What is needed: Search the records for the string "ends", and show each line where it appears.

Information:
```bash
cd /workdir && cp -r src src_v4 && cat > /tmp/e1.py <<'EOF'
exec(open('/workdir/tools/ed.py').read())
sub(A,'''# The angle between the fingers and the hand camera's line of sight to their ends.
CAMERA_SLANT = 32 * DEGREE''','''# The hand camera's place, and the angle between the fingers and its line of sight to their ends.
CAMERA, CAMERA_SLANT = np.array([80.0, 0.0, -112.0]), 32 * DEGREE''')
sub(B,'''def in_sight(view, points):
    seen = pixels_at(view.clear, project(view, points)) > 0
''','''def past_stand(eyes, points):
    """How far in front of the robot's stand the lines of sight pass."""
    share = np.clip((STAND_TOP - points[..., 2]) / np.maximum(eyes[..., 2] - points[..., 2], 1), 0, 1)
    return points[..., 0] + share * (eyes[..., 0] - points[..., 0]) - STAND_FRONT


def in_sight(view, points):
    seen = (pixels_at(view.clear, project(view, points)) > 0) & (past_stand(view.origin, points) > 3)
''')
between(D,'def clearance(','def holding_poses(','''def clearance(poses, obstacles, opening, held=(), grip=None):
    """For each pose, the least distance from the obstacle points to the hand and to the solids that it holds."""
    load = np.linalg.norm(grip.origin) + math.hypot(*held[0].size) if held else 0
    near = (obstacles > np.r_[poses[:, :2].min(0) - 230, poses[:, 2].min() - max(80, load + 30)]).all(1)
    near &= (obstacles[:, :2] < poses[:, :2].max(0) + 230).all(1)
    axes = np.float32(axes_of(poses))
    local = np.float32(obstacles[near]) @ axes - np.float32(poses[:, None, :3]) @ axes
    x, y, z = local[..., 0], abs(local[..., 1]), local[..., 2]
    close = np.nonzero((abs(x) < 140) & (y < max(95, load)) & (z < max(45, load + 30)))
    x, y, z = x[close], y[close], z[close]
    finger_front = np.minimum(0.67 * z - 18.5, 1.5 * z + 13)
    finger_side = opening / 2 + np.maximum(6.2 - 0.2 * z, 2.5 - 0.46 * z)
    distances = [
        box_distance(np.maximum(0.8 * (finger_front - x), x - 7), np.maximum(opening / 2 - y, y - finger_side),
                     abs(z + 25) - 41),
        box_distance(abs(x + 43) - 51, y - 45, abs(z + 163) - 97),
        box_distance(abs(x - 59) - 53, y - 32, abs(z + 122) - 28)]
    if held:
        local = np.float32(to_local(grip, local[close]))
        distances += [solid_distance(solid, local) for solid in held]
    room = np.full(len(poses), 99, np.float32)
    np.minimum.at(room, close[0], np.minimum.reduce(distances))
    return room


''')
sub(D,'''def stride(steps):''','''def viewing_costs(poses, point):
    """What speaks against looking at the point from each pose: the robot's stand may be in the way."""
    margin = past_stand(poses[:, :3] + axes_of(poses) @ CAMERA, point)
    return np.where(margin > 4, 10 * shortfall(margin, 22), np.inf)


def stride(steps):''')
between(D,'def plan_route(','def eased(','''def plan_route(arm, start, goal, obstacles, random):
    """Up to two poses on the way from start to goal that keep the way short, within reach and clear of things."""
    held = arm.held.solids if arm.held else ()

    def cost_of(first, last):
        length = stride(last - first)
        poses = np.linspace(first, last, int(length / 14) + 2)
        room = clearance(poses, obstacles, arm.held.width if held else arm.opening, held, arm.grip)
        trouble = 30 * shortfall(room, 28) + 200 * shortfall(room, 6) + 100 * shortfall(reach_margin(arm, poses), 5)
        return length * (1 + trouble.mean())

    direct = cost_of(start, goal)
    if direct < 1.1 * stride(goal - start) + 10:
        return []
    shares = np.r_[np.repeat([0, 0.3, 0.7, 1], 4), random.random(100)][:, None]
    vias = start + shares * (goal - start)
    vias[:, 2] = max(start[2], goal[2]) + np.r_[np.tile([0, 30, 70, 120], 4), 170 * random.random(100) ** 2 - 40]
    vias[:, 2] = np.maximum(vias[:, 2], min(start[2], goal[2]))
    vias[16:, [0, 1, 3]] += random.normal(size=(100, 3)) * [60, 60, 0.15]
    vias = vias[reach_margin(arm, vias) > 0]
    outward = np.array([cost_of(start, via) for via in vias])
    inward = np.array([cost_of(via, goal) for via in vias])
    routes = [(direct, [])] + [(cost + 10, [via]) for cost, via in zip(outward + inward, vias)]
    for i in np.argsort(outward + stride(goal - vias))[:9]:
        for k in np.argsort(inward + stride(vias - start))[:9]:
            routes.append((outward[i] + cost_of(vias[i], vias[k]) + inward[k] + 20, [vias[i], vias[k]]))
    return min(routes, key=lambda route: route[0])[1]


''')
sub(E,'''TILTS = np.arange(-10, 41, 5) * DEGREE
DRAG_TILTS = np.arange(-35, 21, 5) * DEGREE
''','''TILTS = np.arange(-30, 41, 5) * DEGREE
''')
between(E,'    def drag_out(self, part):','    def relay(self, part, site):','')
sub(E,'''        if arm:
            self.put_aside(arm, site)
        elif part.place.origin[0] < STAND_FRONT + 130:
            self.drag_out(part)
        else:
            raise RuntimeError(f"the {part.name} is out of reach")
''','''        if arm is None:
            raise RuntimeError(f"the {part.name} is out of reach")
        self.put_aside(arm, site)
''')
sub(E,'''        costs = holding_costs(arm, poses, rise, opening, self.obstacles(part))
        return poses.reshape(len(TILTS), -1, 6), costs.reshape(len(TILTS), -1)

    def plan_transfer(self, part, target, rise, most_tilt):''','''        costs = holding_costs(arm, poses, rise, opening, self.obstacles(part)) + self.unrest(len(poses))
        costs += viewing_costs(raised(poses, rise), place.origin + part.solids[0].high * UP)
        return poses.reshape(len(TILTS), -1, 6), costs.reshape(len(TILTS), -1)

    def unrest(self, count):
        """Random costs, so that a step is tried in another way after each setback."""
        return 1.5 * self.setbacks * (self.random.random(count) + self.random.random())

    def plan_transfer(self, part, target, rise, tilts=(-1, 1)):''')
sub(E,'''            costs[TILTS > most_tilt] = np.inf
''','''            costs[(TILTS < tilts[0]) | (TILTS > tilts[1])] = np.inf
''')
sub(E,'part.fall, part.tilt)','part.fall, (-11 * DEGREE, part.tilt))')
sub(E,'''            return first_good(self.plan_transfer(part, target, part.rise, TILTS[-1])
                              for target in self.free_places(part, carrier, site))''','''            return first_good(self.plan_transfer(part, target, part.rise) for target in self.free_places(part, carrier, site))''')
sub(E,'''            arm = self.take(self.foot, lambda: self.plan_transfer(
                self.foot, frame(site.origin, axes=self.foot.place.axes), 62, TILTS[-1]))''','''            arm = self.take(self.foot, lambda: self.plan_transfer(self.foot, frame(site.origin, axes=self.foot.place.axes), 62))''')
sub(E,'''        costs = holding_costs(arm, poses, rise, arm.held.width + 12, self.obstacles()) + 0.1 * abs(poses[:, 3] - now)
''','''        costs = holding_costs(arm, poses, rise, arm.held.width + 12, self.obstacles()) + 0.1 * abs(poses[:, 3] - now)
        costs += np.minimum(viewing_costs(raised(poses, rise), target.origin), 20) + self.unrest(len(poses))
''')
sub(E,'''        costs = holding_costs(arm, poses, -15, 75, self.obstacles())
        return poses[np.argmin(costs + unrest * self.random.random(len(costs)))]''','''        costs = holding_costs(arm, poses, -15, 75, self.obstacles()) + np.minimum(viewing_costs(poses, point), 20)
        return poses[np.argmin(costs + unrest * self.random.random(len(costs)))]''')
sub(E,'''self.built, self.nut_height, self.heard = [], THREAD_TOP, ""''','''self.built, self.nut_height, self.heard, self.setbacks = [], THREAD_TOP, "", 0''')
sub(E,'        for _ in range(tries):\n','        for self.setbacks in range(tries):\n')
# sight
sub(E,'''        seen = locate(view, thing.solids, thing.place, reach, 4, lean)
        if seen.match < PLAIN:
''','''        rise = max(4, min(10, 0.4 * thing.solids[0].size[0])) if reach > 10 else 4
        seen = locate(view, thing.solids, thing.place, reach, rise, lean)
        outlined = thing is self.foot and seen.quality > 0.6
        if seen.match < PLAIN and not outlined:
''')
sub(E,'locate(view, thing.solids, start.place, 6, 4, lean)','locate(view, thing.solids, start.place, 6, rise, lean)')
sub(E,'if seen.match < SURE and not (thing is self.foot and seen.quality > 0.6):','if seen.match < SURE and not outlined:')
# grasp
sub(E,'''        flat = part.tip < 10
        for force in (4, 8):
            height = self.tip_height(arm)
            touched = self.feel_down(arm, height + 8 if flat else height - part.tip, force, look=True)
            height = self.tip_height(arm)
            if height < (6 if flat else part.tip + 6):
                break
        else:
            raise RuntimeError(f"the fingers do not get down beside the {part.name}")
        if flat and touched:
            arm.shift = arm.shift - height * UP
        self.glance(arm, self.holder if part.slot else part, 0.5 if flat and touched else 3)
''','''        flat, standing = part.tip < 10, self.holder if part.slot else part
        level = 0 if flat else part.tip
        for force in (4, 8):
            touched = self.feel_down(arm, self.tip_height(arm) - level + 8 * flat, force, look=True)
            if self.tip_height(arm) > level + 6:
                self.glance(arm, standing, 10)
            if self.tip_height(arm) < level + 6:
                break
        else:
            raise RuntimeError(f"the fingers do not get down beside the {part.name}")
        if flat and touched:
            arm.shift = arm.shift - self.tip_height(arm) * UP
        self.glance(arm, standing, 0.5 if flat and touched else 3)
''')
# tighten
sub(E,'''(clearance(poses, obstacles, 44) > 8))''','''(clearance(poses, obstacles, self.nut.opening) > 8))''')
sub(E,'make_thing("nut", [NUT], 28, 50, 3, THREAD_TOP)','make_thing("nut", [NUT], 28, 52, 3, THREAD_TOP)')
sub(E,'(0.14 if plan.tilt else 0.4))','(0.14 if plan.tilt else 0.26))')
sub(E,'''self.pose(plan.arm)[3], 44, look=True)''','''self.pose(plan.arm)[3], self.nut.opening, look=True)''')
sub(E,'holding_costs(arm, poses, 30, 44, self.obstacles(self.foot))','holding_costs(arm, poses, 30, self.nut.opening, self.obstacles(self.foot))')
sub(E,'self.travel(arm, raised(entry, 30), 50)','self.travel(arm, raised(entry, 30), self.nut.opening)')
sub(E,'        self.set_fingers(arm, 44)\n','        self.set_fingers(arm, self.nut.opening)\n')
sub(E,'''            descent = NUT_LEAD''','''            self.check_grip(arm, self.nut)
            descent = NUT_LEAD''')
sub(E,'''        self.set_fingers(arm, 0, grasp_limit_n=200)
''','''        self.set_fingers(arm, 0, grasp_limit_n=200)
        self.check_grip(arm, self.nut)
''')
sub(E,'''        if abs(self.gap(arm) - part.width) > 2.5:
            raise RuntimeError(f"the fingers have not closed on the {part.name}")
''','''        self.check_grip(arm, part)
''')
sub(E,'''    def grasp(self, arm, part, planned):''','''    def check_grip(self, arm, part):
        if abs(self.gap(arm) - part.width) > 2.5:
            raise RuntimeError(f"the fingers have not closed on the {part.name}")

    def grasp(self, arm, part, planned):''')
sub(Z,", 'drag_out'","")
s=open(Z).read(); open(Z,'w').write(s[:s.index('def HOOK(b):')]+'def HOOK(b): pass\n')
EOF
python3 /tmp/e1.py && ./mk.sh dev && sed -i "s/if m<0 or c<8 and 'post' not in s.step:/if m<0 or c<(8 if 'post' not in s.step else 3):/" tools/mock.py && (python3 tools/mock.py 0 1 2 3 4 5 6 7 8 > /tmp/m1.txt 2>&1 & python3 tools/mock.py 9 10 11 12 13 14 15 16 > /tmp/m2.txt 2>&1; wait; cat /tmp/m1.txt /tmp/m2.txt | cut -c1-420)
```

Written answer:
sub(A,'''# The angle between the fingers and the hand camera's line of sight to their ends.
CAMERA_SLANT = 32 * DEGREE''','''# The hand camera's place, and the angle between the fingers and its line of sight to their ends.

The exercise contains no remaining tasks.